Author Interview with Genevieve Cogman

Author interview Genevieve Cogman

Author bio:
 Genevieve Cogman got started on Tolkien and Sherlock Holmes at an early age, and has never looked back. But on a perhaps more prosaic note, she has an MSC in Statistics with Medical Applications and has wielded this in an assortment of jobs: clinical coder, data analyst and classifications specialist. Although The Invisible Library is her debut novel, she has also previously worked as a freelance roleplaying game writer. Genevieve Cogman’s hobbies include patchwork, beading, knitting and gaming, and she lives in the north of England.


Hi Genevieve, welcome over at The Book Plank and for taking your time to answer these few questions for us.

BP: First off could you give us a short introduction as to who Genevieve Cogman is? What do you do besides writing; hobbies, likes and dislikes?

GC: I’m a clinical classifications specialist and cross-mapper: I work for the HSCIC, and my work involves the ICD-10 and OPCS-4 classifications. My hobbies include patchwork and quilting, beadwork, roleplaying games and computer games, and of course reading. I tend to sleep in at weekends, for some reason. :-)

BP: The Invisible Library is your debut, before this you wrote for several role playing video games. When and where did you decide that you want to become an author?

GC: Firstly, a quick correction: I didn’t write for roleplaying video games, I wrote for the pen-and-paper round-the-table sort of roleplaying games – Exalted, GURPS, In Nomine, and others.

Secondly, I didn’t actually plan to become an author and go round with the intention of “today I will become an author”. I wrote to amuse myself at first, then to amuse others – fanfiction, filk songs, then my own original fiction – and have been for, um, twenty years or so. It’s only just now that I’ve made my debut as an author.

BP: Writing a debut can be a daunting task, how did you go about and start writing The Invisible Library?

GC: I started writing it several years ago, when I had the idea for a secret agent collecting books for an interdimensional library. Some details were planned from the beginning, while others got developed or created as it went along. Then I had to go back and tidy the whole sprawling thing up and make it into a coherent narrative.

BP: Did your background in writing for roleplaying games help when you were writing The Invisible Library?

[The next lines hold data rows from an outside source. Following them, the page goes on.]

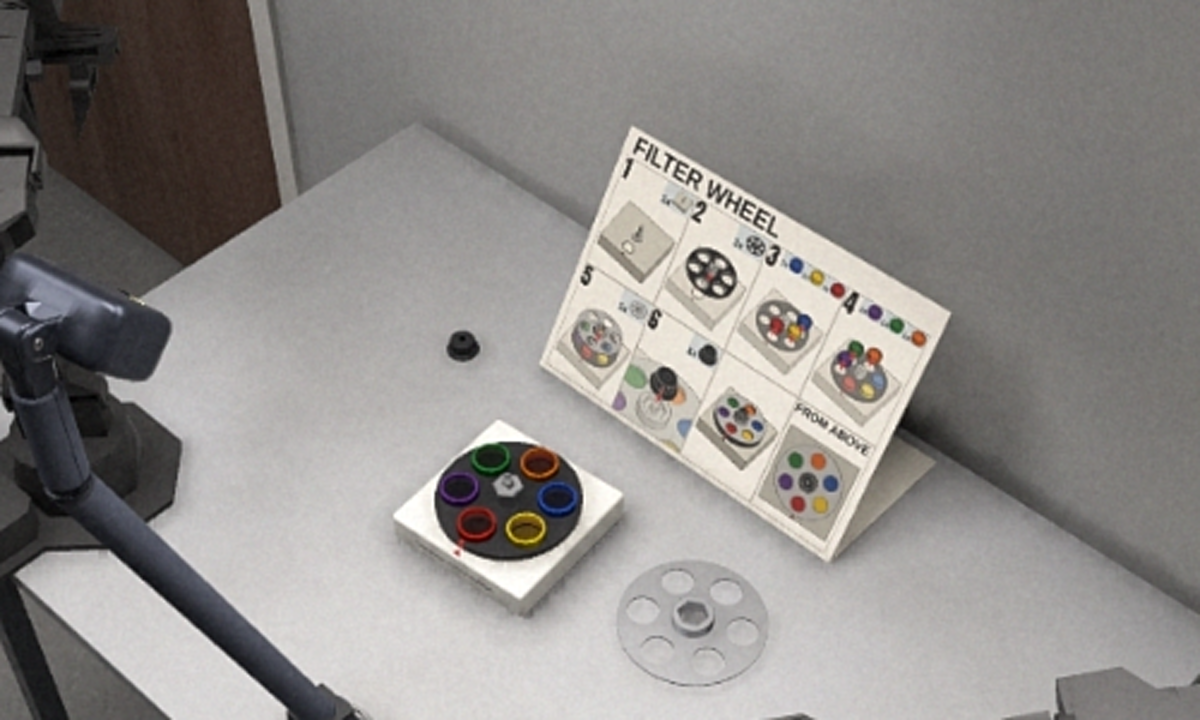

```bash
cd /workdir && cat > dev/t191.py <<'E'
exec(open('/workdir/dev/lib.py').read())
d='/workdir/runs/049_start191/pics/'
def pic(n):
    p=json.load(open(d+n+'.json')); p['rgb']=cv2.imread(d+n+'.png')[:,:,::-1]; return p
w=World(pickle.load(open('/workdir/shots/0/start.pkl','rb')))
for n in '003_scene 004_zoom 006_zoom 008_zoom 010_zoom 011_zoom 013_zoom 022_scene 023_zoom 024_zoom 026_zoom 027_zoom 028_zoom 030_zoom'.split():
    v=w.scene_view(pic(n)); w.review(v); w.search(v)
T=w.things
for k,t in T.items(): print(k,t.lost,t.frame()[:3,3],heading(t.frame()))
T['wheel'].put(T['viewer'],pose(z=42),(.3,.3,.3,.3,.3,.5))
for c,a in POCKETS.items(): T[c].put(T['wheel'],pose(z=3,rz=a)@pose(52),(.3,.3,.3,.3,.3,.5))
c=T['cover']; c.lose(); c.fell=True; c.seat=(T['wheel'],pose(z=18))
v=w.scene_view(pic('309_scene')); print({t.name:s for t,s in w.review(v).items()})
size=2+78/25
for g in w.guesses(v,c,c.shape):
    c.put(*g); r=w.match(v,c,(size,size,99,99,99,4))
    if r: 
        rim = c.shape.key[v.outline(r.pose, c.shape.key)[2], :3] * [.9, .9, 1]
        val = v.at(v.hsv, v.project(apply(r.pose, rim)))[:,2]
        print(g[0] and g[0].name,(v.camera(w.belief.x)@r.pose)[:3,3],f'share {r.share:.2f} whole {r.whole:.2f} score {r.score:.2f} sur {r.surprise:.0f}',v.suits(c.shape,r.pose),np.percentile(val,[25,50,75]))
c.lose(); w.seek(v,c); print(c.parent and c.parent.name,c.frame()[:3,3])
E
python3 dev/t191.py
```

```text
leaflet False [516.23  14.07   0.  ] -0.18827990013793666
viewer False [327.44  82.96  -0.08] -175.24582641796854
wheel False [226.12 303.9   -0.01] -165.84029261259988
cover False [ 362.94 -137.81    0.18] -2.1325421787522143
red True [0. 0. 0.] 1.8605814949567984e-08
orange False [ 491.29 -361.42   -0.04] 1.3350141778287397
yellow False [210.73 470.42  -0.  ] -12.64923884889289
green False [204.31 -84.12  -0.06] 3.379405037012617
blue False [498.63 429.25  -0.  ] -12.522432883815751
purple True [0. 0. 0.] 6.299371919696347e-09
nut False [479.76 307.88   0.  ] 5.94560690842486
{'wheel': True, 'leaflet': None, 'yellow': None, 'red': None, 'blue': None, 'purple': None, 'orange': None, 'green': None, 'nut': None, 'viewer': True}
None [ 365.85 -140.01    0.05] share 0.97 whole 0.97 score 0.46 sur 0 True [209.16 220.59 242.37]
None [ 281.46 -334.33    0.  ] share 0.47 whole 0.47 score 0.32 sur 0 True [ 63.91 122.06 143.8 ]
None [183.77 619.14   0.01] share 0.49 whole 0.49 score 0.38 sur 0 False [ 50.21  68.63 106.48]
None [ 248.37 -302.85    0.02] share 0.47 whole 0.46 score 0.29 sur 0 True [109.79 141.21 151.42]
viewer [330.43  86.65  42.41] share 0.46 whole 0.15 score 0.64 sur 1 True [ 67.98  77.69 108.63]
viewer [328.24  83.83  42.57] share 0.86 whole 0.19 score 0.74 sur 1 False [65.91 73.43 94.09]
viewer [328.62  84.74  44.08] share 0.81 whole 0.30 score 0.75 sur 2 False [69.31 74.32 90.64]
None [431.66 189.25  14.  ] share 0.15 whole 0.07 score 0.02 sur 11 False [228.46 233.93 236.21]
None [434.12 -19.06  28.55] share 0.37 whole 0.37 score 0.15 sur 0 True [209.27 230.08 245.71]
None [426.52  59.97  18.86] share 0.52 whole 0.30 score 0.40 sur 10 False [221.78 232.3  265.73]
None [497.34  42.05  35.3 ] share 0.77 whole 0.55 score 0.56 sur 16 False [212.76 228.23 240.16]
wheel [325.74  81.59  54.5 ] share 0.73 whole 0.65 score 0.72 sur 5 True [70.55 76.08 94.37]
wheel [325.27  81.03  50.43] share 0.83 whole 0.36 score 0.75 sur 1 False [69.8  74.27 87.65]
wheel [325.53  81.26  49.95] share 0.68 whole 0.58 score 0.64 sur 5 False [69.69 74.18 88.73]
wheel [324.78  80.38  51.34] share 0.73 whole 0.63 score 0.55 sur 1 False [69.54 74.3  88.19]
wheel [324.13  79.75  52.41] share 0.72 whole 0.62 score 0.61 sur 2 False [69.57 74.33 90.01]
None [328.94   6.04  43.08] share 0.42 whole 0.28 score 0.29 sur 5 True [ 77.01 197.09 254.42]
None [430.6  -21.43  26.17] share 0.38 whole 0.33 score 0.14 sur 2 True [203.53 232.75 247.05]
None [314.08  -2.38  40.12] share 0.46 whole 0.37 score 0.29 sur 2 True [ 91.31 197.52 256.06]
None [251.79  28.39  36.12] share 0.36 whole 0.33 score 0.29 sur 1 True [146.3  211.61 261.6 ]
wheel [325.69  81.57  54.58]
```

GC: Yes, I think it did: it helped me plan the cosmological structure of the Library and the alternate worlds, and gave me some idea of where I wanted the heroine’s “power level” to be in the grand scheme of things. It also helped me get used to being edited!

BP: A time travelling librarian is pretty cool! What gave you the idea behind the story of The Invisible Library?

GC: I think a lot of people before me have had the idea of hidden libraries, or libraries that connected multiple worlds: Terry Pratchett, Neil Gaiman… I’m standing on the shoulders of giants.

BP: The Invisible Library is out this January, if you would have to sell your book with a single sentence how would it go?

GC: Love books, save the universe.

BP: If you were allowed to make one final adjustment before the book is published, would you do so? If yes, which part and why?

GC: I can’t think of anything specific that I’d change. Sorry!

BP: Did you encounter any specific problems when you were writing The Invisible Library?

GC: Nothing really specific, I’m afraid. Just sit down, write, write some more, make changes, write some more.

BP: What was the hardest part in writing The Invisible Library?

GC: I think the hardest bit was when my editor pointed out a structural flaw in the story and I had to go back and make changes to fix it.

BP: Besides the hardest part, which chapter, scene or character did you enjoy writing about the most?

GC: I think Silver’s dialogue was the most entertaining to write. There’s just something about a character who enjoys living up to the stereotype. (Or possibly down to it, in his case.)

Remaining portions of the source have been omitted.